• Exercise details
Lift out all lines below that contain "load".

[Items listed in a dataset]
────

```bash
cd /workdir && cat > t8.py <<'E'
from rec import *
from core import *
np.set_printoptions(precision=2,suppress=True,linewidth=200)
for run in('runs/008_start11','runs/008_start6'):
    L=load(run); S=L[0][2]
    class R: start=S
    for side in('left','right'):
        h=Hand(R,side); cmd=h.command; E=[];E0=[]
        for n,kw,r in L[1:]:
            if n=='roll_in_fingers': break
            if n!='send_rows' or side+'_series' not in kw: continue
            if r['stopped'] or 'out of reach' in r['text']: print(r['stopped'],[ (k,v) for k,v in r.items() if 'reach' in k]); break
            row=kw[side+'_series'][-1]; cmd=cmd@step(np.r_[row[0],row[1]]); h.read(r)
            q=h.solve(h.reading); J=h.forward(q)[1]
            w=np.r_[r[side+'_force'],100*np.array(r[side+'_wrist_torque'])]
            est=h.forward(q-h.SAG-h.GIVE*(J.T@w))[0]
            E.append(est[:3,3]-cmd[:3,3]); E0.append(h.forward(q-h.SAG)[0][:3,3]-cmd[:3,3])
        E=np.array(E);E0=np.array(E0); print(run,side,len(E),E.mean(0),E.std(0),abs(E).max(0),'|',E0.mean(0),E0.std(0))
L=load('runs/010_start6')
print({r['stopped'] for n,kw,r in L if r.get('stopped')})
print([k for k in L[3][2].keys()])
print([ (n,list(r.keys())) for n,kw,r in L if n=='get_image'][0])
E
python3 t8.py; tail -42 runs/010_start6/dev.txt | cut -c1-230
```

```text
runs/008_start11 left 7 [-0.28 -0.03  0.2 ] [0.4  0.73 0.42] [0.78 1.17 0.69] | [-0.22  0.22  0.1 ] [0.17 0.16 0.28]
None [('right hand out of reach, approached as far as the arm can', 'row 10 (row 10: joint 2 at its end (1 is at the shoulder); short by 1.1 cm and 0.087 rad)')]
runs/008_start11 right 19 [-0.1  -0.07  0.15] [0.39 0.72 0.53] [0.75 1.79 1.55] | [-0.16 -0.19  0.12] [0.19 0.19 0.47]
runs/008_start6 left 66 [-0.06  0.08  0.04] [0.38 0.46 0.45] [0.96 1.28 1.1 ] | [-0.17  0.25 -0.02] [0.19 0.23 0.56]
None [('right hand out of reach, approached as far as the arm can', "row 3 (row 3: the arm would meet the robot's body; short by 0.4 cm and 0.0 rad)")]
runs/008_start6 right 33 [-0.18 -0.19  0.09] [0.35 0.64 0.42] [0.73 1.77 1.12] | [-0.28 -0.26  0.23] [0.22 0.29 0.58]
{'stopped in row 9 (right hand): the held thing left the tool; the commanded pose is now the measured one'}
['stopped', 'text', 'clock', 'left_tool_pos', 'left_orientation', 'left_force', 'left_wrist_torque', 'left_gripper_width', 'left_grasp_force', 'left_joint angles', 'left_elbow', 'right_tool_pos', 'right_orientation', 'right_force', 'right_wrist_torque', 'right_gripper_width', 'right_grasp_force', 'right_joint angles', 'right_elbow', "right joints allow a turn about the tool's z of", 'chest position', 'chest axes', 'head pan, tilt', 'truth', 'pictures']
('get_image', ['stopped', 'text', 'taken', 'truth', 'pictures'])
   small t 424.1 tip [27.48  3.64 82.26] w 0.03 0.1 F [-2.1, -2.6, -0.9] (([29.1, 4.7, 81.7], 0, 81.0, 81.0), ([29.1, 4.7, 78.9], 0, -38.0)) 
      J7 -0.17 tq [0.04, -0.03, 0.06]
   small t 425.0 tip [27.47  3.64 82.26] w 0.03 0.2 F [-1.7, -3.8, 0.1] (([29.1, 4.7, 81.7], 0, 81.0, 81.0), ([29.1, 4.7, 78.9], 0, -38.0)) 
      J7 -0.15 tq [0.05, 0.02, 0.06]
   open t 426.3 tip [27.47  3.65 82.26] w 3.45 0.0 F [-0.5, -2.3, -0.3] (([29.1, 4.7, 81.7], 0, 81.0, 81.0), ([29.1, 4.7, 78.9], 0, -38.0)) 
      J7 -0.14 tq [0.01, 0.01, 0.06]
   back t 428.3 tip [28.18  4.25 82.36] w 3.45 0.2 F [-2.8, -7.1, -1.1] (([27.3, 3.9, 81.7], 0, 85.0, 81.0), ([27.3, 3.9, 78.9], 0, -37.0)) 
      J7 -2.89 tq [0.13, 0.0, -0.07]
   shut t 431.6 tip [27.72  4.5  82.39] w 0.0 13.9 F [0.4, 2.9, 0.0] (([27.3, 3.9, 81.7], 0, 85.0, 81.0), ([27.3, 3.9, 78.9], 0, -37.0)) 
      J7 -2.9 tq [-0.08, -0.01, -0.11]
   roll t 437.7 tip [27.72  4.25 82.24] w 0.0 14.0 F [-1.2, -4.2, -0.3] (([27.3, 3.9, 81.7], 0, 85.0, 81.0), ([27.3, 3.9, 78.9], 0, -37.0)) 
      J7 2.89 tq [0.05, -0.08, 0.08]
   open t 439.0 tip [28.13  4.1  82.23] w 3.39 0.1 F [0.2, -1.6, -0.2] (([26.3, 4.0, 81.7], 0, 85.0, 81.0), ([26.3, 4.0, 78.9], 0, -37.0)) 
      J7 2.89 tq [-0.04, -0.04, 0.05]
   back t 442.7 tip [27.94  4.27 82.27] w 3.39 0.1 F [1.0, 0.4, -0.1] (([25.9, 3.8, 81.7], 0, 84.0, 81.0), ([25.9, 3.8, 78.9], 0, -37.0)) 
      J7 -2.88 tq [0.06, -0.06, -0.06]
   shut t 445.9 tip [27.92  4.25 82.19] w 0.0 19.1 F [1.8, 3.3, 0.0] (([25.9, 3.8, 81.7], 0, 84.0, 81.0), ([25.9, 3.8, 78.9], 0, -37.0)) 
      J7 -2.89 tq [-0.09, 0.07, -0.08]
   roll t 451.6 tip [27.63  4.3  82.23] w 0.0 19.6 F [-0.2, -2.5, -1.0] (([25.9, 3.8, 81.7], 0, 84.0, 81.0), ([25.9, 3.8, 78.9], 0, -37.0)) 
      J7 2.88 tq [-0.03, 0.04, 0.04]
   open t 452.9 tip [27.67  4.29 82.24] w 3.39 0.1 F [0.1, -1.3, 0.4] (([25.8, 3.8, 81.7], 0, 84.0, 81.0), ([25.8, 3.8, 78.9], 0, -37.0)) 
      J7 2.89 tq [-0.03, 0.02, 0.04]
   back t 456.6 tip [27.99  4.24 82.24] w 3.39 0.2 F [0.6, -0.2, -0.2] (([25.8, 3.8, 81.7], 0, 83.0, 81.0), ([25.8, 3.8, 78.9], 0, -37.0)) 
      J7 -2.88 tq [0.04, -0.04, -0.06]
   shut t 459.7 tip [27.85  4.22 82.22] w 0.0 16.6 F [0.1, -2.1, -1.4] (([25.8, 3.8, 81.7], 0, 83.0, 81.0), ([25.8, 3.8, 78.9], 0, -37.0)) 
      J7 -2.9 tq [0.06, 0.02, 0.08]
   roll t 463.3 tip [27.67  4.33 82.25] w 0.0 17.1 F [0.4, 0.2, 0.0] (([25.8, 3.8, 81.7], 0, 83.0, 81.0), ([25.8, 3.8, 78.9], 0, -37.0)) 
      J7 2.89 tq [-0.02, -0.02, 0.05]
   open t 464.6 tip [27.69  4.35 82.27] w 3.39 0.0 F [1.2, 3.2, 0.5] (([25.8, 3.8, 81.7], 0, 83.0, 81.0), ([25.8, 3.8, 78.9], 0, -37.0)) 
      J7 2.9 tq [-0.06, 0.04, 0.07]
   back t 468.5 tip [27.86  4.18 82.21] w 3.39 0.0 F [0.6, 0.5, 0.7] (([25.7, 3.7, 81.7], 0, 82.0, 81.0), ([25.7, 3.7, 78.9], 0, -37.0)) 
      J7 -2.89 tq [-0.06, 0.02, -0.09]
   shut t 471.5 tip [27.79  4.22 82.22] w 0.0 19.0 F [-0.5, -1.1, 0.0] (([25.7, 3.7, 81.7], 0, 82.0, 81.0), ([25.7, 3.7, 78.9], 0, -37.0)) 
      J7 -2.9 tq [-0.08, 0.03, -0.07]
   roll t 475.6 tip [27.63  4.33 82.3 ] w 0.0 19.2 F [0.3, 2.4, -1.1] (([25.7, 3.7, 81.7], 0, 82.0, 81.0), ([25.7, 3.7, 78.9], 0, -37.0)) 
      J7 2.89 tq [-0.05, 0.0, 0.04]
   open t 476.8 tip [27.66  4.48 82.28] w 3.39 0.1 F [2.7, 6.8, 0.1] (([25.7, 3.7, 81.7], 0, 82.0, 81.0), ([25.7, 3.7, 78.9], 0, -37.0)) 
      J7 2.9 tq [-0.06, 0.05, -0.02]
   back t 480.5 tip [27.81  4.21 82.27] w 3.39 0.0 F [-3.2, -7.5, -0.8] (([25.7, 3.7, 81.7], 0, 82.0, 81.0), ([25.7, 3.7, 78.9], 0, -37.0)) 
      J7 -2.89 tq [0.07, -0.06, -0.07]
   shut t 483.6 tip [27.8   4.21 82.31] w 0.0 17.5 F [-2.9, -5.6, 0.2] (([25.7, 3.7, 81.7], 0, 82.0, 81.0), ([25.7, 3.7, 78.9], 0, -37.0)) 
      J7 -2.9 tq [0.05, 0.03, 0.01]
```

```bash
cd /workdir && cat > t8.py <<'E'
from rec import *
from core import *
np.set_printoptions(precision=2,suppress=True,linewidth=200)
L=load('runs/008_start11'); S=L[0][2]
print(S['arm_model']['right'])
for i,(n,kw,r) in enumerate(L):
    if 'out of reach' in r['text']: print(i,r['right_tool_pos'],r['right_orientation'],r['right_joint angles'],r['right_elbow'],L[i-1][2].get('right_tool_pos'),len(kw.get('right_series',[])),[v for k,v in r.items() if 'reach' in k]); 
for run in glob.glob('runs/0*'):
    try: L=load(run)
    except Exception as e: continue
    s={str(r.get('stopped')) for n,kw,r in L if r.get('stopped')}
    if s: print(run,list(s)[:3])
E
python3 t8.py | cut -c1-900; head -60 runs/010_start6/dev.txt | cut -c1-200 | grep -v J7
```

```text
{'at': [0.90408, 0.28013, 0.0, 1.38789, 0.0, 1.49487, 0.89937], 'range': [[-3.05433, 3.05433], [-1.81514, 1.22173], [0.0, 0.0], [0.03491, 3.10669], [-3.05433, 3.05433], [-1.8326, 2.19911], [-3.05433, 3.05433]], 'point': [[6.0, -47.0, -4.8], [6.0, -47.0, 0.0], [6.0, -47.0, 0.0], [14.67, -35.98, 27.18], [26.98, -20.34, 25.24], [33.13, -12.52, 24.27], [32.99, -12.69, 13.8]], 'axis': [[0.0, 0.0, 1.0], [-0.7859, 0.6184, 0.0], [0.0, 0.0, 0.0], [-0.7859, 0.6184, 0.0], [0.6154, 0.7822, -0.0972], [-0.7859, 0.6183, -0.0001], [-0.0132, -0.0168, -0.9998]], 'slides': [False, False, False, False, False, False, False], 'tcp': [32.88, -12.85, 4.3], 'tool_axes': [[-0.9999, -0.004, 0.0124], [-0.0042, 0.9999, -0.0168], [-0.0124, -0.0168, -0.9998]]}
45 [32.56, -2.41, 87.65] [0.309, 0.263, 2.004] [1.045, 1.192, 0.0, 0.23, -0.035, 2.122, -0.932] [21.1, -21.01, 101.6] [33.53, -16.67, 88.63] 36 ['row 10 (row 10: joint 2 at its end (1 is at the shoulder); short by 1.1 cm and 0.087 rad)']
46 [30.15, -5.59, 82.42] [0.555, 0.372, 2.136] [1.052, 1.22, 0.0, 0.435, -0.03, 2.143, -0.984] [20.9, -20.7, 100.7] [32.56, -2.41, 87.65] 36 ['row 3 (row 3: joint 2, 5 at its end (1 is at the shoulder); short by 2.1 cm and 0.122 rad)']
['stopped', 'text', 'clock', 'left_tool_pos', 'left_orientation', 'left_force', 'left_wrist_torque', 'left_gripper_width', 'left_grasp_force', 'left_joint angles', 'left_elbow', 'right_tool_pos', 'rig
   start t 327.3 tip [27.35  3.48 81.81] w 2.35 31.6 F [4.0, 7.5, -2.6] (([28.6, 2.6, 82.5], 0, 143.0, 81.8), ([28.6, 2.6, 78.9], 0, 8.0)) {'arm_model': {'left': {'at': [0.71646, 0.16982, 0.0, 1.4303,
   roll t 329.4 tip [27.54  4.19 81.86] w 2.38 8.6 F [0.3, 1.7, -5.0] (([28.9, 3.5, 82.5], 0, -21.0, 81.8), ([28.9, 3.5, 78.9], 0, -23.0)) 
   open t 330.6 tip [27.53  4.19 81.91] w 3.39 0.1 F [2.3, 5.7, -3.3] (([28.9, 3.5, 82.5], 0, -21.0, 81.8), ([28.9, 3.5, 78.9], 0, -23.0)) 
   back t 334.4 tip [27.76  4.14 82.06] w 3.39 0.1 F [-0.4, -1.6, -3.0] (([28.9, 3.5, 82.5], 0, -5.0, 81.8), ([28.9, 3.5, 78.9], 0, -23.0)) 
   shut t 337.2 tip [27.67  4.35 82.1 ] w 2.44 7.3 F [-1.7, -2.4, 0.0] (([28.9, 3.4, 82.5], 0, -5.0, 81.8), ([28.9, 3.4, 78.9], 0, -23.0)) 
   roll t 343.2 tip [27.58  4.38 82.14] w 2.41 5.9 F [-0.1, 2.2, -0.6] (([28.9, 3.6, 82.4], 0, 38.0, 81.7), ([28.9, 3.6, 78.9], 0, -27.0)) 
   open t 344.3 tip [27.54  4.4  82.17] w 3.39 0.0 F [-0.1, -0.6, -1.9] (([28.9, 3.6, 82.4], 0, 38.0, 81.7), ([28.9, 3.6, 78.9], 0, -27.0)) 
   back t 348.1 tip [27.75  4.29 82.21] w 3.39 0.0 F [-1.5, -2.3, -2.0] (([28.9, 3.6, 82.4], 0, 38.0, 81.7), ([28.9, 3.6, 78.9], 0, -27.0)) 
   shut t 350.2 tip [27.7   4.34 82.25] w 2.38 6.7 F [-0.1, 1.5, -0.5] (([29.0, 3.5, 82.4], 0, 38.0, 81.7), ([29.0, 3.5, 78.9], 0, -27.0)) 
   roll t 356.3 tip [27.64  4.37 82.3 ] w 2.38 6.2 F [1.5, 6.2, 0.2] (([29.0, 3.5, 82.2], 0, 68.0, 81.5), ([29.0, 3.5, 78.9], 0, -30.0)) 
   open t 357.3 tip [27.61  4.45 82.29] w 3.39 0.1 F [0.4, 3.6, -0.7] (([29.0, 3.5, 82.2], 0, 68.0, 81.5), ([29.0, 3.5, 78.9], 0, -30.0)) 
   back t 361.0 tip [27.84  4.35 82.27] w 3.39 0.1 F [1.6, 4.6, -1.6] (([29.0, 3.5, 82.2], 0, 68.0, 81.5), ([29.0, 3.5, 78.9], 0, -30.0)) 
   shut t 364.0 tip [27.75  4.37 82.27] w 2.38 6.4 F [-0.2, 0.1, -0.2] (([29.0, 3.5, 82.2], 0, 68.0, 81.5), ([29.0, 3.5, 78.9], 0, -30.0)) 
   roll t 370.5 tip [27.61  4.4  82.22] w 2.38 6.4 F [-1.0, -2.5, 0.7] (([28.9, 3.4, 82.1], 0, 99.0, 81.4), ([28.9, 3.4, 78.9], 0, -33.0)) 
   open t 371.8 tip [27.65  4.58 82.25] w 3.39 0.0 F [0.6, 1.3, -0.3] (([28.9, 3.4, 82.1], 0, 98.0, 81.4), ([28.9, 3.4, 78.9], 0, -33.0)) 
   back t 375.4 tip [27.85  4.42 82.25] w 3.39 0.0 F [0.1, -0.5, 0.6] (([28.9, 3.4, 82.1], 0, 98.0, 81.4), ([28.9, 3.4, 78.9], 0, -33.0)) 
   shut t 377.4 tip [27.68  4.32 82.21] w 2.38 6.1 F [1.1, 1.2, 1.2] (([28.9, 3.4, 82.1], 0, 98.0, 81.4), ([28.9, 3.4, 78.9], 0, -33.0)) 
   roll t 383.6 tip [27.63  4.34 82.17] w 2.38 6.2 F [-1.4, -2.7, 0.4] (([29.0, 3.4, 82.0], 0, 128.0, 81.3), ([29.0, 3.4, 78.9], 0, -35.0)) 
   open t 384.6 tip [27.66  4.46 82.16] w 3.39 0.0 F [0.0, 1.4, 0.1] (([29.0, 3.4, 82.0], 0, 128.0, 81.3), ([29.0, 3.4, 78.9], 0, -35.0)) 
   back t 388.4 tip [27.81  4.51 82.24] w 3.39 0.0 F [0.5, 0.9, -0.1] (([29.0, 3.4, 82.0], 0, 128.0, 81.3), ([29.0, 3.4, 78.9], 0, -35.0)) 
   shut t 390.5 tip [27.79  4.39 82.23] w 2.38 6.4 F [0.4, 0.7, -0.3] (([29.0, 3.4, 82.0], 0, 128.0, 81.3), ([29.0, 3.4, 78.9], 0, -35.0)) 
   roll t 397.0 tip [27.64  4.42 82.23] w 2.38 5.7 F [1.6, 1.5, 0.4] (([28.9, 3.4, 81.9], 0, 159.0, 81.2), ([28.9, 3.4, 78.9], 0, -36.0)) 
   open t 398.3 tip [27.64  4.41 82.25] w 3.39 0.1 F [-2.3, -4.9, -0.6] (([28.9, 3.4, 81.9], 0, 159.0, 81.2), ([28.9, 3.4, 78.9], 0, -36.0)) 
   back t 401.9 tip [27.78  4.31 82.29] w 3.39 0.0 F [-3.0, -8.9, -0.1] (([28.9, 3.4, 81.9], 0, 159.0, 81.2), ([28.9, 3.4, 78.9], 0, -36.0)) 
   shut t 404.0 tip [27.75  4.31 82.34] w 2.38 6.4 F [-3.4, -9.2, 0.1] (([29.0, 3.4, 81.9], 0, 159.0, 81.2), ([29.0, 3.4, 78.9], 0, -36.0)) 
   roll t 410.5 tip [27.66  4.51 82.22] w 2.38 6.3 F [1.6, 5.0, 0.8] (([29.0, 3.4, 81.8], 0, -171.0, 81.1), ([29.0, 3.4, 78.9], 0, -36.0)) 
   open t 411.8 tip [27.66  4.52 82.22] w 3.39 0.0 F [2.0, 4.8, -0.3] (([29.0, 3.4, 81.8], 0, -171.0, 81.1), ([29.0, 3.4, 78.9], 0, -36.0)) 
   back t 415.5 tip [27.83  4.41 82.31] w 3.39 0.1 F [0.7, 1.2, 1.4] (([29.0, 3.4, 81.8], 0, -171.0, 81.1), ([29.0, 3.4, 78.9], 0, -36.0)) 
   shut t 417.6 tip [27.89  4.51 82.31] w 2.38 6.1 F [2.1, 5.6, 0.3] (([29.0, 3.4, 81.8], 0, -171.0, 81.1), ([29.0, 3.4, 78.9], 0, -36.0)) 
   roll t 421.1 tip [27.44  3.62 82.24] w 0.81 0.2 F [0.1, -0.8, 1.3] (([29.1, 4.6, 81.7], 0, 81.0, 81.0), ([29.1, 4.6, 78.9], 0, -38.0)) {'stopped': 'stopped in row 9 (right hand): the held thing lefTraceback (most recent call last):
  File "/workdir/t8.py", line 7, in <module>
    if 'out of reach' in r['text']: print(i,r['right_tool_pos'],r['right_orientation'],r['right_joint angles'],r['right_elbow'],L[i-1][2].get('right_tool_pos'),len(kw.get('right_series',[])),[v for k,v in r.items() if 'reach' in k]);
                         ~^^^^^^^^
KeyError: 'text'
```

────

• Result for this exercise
    L=load(run); S=L[0][2]
L=load('runs/010_start6')
L=load('runs/008_start11'); S=L[0][2]
    try: L=load(run)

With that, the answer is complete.